1. As is common today, numerous women, although having other alternatives available, give full live-in sexual access to males willing to pay all or half of the monthly rent. Of course, the transaction is whitewashed with transient, delusional romantic fiction of one kind or another--romantic fiction which is suspiciously easy to jettison when circumstances change.

2. Public officials shrewdly manipulate legal technicalities to maximize their ability to gain financially from public employment and, with great chutzpah, expect voters to applaud and honor them for being so willing to serve. The whitewash in this case involves the fiction that we should be thankful to have someone willing to make such "sacrifices" to serve the public.

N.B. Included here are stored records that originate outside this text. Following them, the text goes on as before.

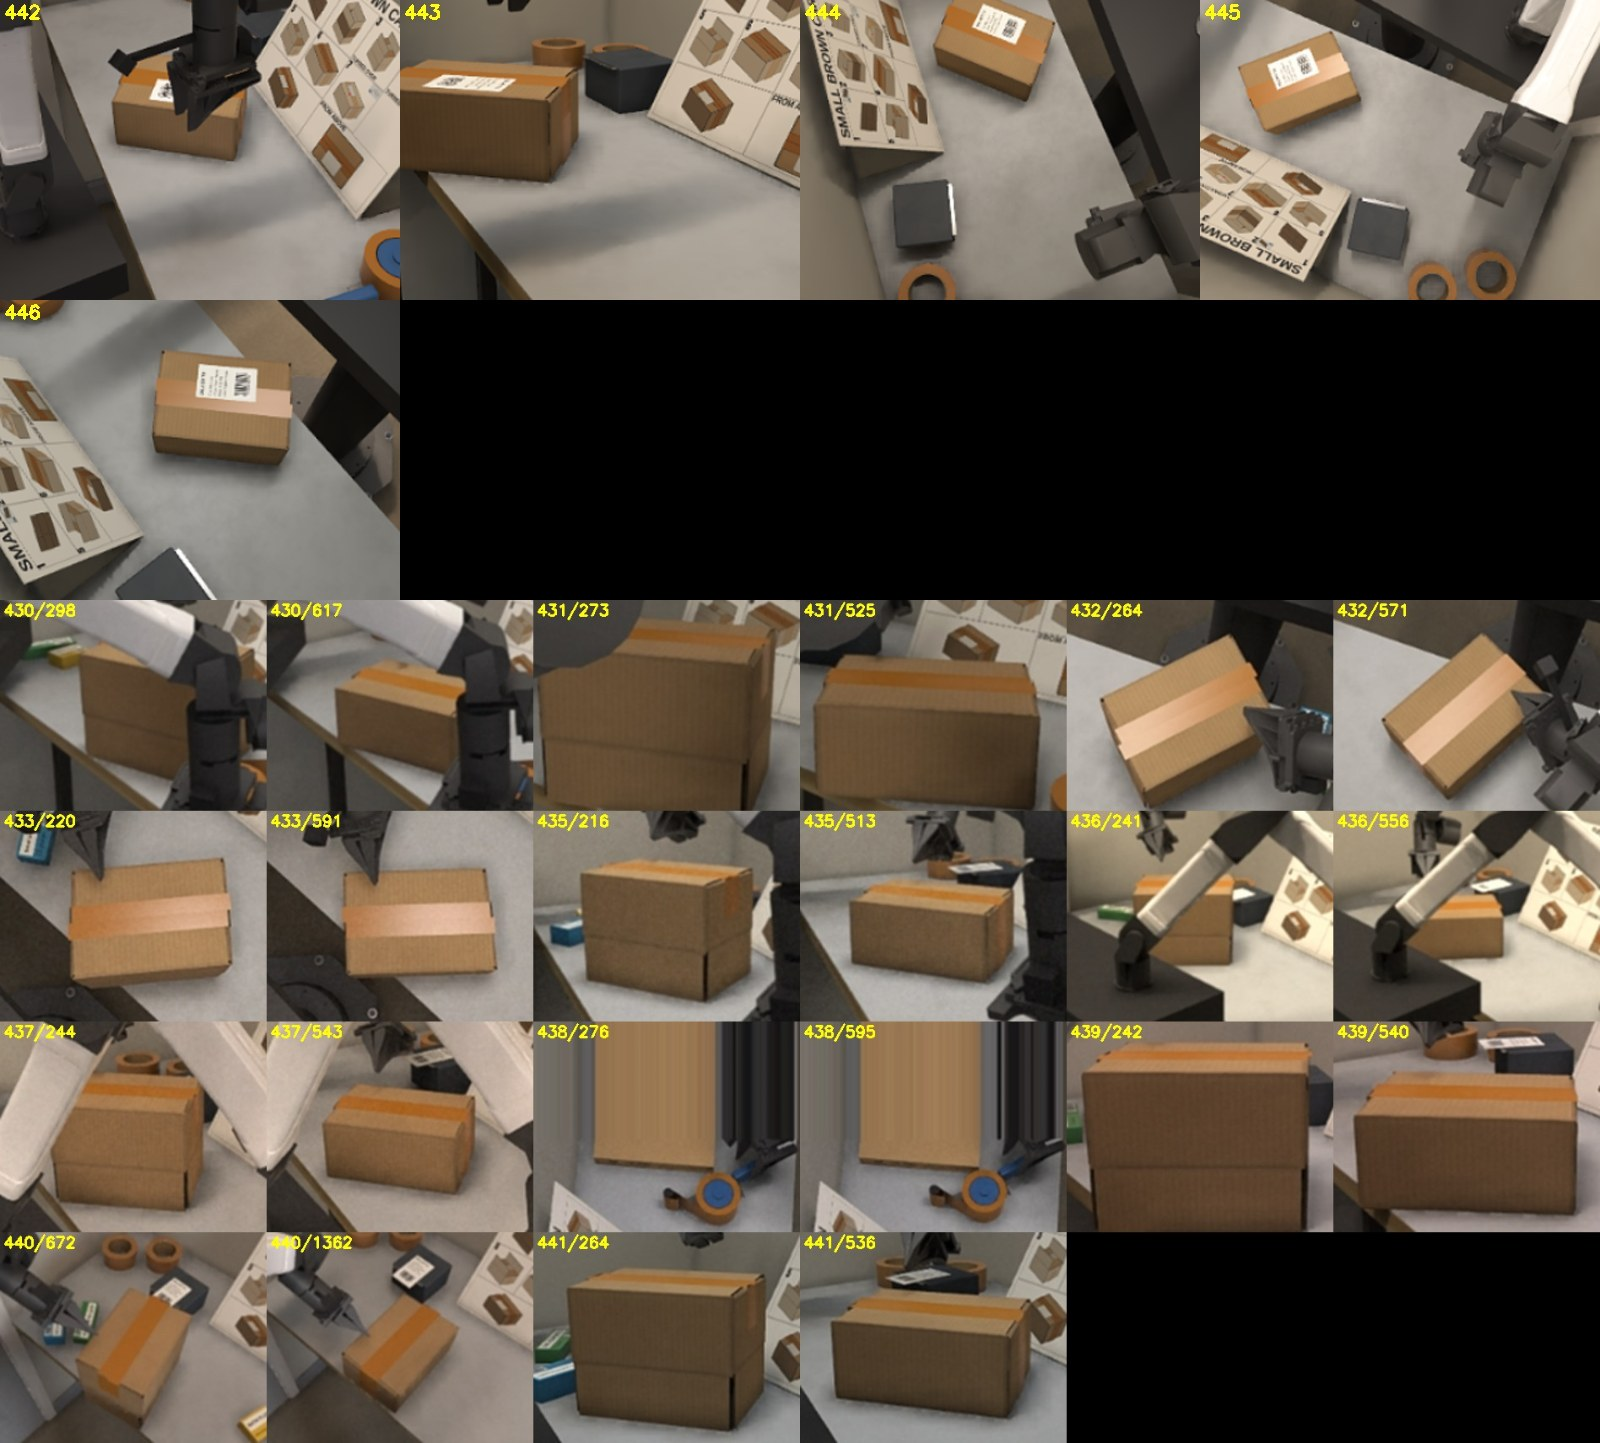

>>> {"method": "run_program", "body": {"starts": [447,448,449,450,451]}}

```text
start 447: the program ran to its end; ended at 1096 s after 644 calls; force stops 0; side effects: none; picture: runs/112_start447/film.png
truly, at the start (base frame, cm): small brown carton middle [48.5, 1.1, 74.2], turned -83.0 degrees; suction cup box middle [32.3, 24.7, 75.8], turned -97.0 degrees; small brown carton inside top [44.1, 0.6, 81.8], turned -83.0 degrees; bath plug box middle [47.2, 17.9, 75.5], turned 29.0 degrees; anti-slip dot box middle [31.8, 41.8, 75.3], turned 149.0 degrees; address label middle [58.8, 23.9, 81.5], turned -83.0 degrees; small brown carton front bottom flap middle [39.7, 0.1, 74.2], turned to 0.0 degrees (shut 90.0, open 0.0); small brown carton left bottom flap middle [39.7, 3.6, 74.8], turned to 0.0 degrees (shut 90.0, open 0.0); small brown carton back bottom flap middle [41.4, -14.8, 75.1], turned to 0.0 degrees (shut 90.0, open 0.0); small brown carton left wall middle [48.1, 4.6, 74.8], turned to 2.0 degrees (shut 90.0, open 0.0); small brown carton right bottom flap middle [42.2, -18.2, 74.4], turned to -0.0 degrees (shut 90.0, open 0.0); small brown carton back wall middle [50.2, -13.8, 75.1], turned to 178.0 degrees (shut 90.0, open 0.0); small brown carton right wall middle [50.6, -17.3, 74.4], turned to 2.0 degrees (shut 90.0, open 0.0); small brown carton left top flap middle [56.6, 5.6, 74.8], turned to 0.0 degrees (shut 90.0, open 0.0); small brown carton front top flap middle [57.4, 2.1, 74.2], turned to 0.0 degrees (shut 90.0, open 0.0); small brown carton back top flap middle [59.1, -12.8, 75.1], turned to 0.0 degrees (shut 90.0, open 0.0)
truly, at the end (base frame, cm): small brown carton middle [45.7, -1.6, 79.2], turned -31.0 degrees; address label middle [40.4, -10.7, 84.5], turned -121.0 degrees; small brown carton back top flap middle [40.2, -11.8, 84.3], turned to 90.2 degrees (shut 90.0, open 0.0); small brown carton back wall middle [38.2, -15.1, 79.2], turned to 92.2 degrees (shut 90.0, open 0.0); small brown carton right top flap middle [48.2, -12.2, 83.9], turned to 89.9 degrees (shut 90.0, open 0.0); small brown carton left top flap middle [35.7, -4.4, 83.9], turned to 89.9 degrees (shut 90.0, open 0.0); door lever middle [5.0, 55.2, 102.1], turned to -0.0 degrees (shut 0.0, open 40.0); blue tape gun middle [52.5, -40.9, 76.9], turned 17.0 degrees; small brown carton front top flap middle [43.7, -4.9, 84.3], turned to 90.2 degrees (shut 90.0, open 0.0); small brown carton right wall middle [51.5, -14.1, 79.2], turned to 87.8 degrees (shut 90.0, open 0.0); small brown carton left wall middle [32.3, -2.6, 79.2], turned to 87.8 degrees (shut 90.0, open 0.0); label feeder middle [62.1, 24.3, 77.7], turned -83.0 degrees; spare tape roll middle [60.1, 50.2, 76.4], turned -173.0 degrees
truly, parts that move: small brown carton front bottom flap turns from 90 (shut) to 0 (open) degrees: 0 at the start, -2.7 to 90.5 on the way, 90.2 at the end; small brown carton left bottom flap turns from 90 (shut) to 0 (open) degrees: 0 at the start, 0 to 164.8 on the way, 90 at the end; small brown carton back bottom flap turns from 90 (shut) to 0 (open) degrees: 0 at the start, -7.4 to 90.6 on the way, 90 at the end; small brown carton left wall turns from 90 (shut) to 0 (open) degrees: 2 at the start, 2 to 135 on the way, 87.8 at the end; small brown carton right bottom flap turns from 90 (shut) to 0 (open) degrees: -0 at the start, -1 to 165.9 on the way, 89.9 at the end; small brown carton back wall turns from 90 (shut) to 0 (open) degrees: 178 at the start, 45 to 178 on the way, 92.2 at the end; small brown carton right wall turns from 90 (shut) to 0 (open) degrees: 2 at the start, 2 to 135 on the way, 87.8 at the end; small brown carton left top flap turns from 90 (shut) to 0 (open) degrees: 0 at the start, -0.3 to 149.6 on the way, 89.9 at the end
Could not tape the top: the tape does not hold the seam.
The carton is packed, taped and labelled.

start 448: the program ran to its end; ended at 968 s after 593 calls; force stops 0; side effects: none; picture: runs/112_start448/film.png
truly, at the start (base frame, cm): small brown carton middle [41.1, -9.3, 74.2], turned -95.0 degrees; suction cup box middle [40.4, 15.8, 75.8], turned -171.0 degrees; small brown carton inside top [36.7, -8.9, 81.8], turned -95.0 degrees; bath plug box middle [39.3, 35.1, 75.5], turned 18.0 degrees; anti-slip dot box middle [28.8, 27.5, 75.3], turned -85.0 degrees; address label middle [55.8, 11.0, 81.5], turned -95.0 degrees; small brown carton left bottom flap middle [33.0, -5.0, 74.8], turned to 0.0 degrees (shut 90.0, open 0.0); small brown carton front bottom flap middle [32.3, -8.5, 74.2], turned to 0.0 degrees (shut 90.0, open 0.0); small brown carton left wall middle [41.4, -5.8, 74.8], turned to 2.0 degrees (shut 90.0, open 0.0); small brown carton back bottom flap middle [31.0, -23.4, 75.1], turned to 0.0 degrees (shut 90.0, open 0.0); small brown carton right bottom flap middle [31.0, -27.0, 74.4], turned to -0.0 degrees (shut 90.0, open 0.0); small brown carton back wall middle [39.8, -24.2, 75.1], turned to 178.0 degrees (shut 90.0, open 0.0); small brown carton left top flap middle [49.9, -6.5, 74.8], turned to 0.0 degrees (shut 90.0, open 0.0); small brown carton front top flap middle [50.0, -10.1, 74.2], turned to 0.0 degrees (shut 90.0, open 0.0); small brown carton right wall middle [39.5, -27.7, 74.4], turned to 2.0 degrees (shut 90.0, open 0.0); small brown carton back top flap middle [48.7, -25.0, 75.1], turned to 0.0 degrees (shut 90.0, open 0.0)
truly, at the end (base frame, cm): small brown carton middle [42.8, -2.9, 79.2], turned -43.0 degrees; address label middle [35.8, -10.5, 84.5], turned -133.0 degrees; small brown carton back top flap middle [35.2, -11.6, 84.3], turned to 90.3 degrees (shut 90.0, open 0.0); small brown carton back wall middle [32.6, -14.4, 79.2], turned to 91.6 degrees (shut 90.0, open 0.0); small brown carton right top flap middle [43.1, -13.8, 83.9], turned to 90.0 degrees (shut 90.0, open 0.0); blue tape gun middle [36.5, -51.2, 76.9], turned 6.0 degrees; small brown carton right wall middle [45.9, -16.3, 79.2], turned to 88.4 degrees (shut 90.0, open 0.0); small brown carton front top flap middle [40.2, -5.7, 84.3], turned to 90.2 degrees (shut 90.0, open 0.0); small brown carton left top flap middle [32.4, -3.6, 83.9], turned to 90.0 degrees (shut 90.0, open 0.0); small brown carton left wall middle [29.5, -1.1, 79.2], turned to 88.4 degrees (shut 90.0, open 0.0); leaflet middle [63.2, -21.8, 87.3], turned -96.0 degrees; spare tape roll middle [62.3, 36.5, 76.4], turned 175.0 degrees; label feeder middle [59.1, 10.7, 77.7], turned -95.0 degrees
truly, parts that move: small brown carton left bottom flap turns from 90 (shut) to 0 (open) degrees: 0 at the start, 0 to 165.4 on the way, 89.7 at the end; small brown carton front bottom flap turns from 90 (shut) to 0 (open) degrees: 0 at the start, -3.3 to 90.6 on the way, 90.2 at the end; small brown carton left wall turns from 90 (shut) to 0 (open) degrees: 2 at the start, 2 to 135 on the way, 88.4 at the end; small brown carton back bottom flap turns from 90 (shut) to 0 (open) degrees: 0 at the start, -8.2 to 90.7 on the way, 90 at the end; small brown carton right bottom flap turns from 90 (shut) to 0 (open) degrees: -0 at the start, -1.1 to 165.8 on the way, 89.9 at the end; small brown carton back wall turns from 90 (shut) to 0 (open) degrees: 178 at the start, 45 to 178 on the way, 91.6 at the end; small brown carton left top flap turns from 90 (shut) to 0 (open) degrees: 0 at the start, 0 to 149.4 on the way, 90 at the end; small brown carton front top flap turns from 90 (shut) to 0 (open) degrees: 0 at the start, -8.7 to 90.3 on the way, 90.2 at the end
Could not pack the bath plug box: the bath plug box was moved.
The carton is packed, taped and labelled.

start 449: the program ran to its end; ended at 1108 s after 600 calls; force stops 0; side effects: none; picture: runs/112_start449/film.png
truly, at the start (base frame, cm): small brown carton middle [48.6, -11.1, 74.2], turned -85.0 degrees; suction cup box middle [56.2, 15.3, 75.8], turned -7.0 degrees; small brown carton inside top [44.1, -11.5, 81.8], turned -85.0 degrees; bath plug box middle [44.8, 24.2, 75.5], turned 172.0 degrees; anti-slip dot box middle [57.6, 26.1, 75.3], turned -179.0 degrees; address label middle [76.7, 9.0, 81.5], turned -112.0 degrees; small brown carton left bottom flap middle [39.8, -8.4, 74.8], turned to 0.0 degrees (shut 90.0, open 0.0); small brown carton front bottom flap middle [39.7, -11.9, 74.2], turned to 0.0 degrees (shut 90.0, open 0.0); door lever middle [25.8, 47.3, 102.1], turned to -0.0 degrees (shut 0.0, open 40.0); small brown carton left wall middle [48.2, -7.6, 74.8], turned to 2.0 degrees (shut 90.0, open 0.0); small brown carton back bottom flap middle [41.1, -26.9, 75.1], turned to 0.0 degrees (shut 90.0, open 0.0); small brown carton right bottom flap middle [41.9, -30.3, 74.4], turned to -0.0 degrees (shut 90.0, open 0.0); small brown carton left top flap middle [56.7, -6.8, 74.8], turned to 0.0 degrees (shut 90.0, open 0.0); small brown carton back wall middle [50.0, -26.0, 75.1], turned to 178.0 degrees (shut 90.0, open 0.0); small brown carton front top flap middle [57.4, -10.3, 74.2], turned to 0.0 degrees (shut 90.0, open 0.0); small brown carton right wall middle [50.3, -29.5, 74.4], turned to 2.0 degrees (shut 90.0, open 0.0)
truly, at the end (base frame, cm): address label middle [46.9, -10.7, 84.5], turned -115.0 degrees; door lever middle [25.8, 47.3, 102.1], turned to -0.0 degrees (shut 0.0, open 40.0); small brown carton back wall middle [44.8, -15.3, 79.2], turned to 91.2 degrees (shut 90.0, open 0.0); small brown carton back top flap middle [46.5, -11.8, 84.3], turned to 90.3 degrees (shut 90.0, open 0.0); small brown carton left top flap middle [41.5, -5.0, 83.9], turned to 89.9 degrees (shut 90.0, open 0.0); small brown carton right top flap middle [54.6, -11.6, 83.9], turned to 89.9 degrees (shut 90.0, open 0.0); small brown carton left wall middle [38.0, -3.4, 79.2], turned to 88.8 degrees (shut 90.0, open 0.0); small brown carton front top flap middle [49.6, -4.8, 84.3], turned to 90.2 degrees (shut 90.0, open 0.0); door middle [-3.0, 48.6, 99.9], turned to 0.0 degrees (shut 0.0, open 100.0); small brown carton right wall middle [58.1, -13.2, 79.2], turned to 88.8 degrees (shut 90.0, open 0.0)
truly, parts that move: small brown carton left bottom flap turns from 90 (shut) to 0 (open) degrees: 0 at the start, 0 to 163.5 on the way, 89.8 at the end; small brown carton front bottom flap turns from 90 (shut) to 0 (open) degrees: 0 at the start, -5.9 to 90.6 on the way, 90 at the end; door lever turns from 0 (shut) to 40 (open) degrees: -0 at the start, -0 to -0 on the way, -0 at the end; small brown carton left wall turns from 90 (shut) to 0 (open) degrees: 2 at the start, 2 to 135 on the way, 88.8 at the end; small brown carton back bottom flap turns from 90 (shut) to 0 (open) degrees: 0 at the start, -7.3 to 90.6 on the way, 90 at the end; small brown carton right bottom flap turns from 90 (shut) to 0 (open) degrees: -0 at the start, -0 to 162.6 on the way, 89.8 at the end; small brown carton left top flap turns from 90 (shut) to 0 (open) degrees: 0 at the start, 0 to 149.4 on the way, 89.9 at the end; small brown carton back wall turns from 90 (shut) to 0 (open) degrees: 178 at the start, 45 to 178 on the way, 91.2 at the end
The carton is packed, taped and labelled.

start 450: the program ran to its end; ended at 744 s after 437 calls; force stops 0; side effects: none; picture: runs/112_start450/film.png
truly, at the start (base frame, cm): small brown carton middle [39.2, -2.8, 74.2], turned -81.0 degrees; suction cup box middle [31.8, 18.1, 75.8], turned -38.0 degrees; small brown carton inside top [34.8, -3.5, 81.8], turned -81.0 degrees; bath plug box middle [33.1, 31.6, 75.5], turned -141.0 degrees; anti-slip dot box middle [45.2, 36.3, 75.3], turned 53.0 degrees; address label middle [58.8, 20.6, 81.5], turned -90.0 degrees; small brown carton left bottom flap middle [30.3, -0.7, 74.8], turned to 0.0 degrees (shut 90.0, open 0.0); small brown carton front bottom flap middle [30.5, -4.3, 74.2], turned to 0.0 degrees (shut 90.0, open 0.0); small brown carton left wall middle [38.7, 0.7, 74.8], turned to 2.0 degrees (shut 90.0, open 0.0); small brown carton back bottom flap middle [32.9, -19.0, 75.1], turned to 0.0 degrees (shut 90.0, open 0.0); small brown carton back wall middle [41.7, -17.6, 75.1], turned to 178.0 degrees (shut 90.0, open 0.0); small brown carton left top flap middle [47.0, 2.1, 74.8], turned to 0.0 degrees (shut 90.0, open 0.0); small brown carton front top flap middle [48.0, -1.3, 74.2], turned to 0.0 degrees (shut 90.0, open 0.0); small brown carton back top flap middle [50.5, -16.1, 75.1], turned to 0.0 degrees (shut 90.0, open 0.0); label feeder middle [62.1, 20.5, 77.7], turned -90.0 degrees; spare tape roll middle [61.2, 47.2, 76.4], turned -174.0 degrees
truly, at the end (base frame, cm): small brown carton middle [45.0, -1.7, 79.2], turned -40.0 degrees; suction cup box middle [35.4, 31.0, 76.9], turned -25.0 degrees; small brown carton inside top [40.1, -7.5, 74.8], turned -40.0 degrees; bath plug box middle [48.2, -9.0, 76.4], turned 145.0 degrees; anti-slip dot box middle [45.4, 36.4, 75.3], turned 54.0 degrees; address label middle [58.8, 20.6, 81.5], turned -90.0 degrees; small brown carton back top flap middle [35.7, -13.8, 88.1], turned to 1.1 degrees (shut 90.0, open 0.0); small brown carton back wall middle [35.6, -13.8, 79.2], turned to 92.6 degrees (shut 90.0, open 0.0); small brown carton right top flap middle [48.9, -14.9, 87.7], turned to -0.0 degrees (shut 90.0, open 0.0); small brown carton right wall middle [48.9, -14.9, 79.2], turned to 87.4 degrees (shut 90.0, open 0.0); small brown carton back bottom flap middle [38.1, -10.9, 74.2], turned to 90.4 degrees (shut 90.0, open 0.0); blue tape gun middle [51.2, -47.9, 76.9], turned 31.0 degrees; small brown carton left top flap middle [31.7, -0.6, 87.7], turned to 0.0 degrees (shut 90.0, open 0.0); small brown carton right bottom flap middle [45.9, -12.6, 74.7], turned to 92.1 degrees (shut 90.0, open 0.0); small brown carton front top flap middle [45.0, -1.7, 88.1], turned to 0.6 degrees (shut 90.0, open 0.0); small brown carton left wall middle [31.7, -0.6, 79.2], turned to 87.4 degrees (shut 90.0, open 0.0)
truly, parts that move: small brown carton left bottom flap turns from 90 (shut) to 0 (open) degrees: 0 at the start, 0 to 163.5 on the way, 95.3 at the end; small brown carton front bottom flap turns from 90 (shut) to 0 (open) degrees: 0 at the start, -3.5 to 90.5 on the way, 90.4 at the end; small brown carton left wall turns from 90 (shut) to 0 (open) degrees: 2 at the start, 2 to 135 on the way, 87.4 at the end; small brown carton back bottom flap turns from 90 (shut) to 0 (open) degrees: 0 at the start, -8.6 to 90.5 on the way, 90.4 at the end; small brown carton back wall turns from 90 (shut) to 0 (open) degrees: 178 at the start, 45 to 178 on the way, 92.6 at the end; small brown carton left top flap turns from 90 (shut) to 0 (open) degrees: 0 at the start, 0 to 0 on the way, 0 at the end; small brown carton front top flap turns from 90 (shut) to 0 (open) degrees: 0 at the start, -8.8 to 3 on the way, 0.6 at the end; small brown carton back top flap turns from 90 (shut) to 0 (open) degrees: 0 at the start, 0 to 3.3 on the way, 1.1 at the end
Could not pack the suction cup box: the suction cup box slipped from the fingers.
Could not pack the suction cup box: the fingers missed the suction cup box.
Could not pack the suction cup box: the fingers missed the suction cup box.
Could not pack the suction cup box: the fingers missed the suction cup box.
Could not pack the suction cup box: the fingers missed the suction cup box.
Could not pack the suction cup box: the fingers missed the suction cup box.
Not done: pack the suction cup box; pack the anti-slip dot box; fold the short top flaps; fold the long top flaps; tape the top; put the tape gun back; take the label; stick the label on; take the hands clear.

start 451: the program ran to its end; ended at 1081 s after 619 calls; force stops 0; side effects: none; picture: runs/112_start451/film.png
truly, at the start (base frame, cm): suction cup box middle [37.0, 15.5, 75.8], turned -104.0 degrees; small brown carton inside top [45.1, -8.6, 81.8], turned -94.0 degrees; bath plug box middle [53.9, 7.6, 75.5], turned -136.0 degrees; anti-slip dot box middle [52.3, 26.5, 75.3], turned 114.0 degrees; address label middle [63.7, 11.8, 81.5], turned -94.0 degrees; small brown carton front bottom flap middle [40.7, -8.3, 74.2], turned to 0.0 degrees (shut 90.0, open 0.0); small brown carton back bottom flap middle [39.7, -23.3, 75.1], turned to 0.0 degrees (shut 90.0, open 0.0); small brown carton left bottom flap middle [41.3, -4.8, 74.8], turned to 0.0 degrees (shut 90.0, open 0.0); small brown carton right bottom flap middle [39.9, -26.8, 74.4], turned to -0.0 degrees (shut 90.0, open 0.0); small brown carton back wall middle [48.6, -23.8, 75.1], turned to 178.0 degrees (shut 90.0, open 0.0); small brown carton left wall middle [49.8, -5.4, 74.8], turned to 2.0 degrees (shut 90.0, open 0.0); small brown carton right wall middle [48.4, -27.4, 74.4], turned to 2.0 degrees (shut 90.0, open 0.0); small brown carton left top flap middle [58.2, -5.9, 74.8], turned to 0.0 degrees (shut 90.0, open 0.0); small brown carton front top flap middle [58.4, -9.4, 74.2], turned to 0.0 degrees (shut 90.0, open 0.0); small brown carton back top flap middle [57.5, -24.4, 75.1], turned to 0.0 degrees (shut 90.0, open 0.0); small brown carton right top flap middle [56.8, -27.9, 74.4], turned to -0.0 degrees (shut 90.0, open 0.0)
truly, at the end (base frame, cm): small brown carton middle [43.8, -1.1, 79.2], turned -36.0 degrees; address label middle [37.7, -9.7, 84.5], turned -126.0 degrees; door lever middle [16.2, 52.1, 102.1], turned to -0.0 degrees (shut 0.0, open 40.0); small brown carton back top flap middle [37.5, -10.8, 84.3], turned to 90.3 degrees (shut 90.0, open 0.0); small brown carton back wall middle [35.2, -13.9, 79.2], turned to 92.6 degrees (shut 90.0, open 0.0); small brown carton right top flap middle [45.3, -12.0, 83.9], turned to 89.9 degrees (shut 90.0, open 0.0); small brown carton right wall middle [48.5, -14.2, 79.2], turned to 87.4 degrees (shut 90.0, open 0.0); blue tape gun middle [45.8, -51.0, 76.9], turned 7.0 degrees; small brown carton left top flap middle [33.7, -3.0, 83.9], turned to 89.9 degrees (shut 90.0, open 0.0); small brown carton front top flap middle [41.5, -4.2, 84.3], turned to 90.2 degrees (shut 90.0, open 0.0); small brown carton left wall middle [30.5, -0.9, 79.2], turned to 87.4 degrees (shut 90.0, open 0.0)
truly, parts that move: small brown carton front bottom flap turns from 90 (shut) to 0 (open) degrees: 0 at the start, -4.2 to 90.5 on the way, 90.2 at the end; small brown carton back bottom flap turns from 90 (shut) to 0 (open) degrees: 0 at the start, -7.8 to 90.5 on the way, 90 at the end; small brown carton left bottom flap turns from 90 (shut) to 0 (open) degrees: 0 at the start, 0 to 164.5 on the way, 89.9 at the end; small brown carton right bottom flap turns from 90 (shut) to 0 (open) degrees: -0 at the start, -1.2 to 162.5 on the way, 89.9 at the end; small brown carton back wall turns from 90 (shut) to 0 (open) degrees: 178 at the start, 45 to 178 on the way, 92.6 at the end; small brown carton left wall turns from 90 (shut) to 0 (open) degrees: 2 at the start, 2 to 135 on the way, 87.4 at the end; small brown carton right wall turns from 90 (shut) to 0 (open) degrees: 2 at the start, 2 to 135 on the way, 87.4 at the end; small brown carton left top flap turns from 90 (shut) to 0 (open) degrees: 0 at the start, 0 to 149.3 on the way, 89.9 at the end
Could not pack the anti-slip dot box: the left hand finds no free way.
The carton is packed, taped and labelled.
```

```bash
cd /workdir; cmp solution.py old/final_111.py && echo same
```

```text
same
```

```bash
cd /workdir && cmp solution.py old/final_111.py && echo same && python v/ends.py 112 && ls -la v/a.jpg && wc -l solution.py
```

3. Teacher's unions focus excessively on financial gain and benefits for those with seniority, while students languish and younger, qualified teachers depart to greener pastures. The whitewash here is that the failure of students to learn is the fault of everyone except the mediocre teachers themselves who would supposedly be able to find other lucrative employment if pay and benefits did not keep rising and job security were not guaranteed.

These are just three common cases of venality: in sexual relations, in public service, and in education. As I recently read in a book on philosophy, we can define "culture" as the ways of living practiced by a certain group of people. Our culture bears too many marks of "prostitution for mercenary considerations," a prostitution that betrays the ideals of meaningful love, of selfless public service, and of teaching as a calling to serve students first. These cases of mercenary behavior, all of which are perfectly legal, culturally embraced, and boldly defended, breed cynicism. The Scriptures below give the ultimate commentary on all such cases.

Mark 8:36 (Douay-Rheims) on mercenary behavior:

For what shall it profit a man, if he gain the whole world, and suffer the loss of his soul? 


Matthew 6:24 (ESV) on money-worship:


No one can serve two masters, for either he will hate the one and love the other, or he will be devoted to the one and despise the other. You cannot serve God and money.


Jeremiah 8:12a (ESV) on bold shamelessness:


Were they ashamed when they committed abomination? No, they were not at all ashamed; they did not know how to blush. 


Matthew 18:6 (ESV) on causing cynicism:


but whoever causes one of these little ones who believe in me to sin,a it would be better for him to have a great millstone fastened around his neck and to be drowned in the depth of the sea.